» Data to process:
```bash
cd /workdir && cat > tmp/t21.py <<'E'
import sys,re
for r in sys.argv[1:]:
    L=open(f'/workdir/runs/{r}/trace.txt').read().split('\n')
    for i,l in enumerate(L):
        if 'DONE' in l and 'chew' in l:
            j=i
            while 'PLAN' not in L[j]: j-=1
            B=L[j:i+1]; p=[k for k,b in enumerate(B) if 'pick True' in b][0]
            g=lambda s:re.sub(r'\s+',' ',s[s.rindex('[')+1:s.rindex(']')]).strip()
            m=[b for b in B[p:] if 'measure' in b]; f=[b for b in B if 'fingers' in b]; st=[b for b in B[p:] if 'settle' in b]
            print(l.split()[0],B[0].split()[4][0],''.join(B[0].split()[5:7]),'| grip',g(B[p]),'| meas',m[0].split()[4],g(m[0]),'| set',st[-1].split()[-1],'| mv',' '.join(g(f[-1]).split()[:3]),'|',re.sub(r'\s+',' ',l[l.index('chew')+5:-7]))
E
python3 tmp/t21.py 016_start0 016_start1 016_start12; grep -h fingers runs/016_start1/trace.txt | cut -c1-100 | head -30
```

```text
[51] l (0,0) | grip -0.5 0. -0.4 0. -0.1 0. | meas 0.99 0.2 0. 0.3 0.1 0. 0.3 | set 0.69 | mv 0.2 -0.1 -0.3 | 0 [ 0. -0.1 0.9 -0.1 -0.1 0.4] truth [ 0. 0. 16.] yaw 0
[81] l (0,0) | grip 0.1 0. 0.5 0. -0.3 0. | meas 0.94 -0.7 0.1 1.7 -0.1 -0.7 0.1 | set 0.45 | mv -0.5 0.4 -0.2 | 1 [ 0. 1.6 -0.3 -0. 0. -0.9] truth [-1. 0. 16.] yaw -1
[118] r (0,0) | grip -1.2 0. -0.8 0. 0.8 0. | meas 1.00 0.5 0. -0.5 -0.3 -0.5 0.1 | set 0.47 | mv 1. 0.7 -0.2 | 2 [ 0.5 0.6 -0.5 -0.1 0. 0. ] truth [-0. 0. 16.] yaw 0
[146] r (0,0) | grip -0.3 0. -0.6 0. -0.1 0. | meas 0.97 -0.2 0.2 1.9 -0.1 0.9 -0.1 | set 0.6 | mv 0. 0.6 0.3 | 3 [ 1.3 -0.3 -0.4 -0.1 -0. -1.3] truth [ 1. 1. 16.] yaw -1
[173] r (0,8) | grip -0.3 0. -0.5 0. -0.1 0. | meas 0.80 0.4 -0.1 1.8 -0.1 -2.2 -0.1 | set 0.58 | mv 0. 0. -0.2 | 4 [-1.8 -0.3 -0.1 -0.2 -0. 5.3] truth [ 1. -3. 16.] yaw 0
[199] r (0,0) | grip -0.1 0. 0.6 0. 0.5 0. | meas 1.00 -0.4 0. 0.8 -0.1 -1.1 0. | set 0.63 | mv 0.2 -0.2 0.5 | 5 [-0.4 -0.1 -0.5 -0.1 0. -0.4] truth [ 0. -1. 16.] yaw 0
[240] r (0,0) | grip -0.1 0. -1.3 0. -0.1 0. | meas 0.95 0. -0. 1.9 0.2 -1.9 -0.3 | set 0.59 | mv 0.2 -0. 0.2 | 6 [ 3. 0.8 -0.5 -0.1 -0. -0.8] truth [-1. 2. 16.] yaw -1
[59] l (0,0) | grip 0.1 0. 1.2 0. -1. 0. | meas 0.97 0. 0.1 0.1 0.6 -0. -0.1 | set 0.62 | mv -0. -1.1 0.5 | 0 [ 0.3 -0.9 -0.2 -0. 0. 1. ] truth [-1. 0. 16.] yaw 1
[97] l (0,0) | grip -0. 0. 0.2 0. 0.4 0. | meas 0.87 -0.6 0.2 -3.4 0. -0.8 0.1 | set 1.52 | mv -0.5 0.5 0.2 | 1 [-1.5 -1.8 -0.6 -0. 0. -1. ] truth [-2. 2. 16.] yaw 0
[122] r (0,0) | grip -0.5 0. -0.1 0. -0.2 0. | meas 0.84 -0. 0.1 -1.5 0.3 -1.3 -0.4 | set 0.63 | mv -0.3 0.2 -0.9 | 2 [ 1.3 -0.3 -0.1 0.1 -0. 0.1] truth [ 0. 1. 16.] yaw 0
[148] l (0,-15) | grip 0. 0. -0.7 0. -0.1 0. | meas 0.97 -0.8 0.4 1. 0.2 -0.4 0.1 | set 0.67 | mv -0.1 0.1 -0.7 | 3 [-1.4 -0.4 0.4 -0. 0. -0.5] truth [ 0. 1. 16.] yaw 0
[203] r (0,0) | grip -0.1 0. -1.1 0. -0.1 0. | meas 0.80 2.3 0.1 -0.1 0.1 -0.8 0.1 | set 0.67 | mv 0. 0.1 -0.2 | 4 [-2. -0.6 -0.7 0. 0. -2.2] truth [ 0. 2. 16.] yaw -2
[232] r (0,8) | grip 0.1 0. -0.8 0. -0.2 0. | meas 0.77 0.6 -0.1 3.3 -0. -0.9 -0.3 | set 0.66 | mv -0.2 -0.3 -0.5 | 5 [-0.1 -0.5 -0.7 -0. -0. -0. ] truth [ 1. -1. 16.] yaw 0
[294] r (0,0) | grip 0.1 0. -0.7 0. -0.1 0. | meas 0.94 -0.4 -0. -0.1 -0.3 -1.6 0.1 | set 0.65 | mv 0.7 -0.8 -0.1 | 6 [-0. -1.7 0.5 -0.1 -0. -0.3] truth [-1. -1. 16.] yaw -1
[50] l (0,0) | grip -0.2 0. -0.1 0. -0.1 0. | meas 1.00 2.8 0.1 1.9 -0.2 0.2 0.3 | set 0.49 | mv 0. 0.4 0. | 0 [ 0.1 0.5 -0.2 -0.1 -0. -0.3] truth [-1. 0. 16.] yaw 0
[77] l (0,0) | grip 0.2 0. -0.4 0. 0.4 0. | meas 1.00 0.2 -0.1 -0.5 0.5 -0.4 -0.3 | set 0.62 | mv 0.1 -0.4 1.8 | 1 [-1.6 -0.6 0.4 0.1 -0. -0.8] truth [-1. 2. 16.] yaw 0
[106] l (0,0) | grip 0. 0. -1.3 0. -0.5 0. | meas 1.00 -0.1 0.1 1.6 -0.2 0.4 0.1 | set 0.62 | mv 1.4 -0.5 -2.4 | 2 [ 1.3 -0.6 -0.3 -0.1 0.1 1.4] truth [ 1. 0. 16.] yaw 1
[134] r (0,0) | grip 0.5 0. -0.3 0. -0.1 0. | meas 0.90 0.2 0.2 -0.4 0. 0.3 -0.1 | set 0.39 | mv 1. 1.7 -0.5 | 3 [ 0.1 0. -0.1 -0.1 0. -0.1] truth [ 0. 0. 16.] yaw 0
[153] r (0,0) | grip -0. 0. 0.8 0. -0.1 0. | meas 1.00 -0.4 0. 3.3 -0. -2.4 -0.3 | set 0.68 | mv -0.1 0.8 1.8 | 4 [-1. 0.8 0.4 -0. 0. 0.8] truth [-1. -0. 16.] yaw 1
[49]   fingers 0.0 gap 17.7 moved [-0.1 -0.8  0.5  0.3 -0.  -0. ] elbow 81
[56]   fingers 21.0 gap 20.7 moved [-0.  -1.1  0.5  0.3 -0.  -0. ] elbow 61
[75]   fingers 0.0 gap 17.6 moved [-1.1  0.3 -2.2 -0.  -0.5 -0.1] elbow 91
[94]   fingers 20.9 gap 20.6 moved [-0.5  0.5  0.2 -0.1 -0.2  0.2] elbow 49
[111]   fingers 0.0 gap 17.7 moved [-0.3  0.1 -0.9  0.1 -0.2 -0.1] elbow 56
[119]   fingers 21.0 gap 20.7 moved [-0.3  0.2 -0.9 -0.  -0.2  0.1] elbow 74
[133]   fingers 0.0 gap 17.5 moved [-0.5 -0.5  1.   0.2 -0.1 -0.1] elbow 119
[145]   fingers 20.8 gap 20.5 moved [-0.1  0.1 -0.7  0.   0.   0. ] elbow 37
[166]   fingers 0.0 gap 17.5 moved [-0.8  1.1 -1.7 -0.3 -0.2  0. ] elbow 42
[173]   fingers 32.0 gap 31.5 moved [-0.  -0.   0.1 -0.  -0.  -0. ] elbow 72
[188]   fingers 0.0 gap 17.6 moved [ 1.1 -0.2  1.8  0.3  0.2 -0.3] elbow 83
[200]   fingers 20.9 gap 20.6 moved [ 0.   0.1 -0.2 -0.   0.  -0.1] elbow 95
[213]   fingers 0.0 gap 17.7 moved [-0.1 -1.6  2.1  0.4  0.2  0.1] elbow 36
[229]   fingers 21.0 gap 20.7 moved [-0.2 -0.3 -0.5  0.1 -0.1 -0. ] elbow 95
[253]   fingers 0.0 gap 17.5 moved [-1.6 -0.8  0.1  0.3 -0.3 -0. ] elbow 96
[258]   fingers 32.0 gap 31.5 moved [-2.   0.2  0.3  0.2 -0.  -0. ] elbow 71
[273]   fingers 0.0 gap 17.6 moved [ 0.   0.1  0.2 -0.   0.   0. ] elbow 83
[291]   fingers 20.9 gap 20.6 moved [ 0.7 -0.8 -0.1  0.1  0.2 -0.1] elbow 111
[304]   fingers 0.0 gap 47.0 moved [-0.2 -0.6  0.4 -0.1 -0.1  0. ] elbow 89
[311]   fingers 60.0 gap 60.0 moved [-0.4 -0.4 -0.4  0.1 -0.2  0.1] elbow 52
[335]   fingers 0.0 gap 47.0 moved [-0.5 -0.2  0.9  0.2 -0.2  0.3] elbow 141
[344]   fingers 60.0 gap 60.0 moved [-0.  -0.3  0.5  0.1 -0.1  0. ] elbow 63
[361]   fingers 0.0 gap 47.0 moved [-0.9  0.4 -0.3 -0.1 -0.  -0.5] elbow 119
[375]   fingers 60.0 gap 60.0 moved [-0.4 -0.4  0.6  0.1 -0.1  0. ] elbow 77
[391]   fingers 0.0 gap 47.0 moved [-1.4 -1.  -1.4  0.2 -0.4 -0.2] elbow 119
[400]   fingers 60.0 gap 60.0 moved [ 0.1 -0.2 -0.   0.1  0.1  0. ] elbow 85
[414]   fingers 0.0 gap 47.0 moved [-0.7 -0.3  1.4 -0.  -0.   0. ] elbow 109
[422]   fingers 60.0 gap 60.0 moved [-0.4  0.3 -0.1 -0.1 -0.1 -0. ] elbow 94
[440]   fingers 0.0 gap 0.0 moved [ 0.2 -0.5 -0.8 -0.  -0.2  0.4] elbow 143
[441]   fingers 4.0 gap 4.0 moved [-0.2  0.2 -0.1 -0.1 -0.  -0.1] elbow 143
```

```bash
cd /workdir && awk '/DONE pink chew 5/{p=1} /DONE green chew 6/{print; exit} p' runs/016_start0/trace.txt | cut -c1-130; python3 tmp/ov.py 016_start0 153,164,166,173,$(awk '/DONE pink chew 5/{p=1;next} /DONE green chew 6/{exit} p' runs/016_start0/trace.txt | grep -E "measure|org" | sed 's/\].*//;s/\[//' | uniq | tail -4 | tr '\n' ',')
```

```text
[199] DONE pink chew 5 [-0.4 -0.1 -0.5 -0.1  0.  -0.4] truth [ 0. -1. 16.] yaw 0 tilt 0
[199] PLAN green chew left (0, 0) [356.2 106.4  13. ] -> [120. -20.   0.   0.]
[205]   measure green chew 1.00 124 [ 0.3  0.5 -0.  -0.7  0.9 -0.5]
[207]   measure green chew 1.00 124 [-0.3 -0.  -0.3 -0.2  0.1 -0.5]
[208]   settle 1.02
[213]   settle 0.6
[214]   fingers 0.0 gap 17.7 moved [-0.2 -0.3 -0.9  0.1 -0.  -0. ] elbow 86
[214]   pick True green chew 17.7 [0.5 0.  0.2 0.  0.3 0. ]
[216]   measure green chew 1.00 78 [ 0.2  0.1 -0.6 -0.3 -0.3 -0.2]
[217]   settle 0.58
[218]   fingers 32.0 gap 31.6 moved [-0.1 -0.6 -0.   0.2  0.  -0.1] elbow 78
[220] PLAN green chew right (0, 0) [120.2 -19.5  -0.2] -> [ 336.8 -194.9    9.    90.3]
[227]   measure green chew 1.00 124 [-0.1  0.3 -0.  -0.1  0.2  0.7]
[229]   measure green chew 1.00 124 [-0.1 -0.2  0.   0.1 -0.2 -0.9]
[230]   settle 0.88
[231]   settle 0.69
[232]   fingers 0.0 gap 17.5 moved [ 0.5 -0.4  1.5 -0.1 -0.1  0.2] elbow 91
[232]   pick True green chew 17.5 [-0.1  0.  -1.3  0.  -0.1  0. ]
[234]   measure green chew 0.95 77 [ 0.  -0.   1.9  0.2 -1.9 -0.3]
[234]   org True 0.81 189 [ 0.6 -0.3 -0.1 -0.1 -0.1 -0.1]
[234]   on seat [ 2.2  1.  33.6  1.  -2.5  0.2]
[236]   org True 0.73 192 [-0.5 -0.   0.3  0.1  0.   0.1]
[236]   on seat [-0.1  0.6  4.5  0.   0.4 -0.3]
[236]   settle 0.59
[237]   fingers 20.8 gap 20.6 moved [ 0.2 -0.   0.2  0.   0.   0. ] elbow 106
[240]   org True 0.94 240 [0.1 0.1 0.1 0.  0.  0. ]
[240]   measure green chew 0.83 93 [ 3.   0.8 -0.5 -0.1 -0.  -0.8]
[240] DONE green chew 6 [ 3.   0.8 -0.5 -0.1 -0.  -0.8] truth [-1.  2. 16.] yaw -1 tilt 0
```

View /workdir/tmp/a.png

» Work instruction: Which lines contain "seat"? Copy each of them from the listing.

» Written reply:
[234]   on seat [ 2.2  1.  33.6  1.  -2.5  0.2]
[236]   on seat [-0.1  0.6  4.5  0.   0.4 -0.3]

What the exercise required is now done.